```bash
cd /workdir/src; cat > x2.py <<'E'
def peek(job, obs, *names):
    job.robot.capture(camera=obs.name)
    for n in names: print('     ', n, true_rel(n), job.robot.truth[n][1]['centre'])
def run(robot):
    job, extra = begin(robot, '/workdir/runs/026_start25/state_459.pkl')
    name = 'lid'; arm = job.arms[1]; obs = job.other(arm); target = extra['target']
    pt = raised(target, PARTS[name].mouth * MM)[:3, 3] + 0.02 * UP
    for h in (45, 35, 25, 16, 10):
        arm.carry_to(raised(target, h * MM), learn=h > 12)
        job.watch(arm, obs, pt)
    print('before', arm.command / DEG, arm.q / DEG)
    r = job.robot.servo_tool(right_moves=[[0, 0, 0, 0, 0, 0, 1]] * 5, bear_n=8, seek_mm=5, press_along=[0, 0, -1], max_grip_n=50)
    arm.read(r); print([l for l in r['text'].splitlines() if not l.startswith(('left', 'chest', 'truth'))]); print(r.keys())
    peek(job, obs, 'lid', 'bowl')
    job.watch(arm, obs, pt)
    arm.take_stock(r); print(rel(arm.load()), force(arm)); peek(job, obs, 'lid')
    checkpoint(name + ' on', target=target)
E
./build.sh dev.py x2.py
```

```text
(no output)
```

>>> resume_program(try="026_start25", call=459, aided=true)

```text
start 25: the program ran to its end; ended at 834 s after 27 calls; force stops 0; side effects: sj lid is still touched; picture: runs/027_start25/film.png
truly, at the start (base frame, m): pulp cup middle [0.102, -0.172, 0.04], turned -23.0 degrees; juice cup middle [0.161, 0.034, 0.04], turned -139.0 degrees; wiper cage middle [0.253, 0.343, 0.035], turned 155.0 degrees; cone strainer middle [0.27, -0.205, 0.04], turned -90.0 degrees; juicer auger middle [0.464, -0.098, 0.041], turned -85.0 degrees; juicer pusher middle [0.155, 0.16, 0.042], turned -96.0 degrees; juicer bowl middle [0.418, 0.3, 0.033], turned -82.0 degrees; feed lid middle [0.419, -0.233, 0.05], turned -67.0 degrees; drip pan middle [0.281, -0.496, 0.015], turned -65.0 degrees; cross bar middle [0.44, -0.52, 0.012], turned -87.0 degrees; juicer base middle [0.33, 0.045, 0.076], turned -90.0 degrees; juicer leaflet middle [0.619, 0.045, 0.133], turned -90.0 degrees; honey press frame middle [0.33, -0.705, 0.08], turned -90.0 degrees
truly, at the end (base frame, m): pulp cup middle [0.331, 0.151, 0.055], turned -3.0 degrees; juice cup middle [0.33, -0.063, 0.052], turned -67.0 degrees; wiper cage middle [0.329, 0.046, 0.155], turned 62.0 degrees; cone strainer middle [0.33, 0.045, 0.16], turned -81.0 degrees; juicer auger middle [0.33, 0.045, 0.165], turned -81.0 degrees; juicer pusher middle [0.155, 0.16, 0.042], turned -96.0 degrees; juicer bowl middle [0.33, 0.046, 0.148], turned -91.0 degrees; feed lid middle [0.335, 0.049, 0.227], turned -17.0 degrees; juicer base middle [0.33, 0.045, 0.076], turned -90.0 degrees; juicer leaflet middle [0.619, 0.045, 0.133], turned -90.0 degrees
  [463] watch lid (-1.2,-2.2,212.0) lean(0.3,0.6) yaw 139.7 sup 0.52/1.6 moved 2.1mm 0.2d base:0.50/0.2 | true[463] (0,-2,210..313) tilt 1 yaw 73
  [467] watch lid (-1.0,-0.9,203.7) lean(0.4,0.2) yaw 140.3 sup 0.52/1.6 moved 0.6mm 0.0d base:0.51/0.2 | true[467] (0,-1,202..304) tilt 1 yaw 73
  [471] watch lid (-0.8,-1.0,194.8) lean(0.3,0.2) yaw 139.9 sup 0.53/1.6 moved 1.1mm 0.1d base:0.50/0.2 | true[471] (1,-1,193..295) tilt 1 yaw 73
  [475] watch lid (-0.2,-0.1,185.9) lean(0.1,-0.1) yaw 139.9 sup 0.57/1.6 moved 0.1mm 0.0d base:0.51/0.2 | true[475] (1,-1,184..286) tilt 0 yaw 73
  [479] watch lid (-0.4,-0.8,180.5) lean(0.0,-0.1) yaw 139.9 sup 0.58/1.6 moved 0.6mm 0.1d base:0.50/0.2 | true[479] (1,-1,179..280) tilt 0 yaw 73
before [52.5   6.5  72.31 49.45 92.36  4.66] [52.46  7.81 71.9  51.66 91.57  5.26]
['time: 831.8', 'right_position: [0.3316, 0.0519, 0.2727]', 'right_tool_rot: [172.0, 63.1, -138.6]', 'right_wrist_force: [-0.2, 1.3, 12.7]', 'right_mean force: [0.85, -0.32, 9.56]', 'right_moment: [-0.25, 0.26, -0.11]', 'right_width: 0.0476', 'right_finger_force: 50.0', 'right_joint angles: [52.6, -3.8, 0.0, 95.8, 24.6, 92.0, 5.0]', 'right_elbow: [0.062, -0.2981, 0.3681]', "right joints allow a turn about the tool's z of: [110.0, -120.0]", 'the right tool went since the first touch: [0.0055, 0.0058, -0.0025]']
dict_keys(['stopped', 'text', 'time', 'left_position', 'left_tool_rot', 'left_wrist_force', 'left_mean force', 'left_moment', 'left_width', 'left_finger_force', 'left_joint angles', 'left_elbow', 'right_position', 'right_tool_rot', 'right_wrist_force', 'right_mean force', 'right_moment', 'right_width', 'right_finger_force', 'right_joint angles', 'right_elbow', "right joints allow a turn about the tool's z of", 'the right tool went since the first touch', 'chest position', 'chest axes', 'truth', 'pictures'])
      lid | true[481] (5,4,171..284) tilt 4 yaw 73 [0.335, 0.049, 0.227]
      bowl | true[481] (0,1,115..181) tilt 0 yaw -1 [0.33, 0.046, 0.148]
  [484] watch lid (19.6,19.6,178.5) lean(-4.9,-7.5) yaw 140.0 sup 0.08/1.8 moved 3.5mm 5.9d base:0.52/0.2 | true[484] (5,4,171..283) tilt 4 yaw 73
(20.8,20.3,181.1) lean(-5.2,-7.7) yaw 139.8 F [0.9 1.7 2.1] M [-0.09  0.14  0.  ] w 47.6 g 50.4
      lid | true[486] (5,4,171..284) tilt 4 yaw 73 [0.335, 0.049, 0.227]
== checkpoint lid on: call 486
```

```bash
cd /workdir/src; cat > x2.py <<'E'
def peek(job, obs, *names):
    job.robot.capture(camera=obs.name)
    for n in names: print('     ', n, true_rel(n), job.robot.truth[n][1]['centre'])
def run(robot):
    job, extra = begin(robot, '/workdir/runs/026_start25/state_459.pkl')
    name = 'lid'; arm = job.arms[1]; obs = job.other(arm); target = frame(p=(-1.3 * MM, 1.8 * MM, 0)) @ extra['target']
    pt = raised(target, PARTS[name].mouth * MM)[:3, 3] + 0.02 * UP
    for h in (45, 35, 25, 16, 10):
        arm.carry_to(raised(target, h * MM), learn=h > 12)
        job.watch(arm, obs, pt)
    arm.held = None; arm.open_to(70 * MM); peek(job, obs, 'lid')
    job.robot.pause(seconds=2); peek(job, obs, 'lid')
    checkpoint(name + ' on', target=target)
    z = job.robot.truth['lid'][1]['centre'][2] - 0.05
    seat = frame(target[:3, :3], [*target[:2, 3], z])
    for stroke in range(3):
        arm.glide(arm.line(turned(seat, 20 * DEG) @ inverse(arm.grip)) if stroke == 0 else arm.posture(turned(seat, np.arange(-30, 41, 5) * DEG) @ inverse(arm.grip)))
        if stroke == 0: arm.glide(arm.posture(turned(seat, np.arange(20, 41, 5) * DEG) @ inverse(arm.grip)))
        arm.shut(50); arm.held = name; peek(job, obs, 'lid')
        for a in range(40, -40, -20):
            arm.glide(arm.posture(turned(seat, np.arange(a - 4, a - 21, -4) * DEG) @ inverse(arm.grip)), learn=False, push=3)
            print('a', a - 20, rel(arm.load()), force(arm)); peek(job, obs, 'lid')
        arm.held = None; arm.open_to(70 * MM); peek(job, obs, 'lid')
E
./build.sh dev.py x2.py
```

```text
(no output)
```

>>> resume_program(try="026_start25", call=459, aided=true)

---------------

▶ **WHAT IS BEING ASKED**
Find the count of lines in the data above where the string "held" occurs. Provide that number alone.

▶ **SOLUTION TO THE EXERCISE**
3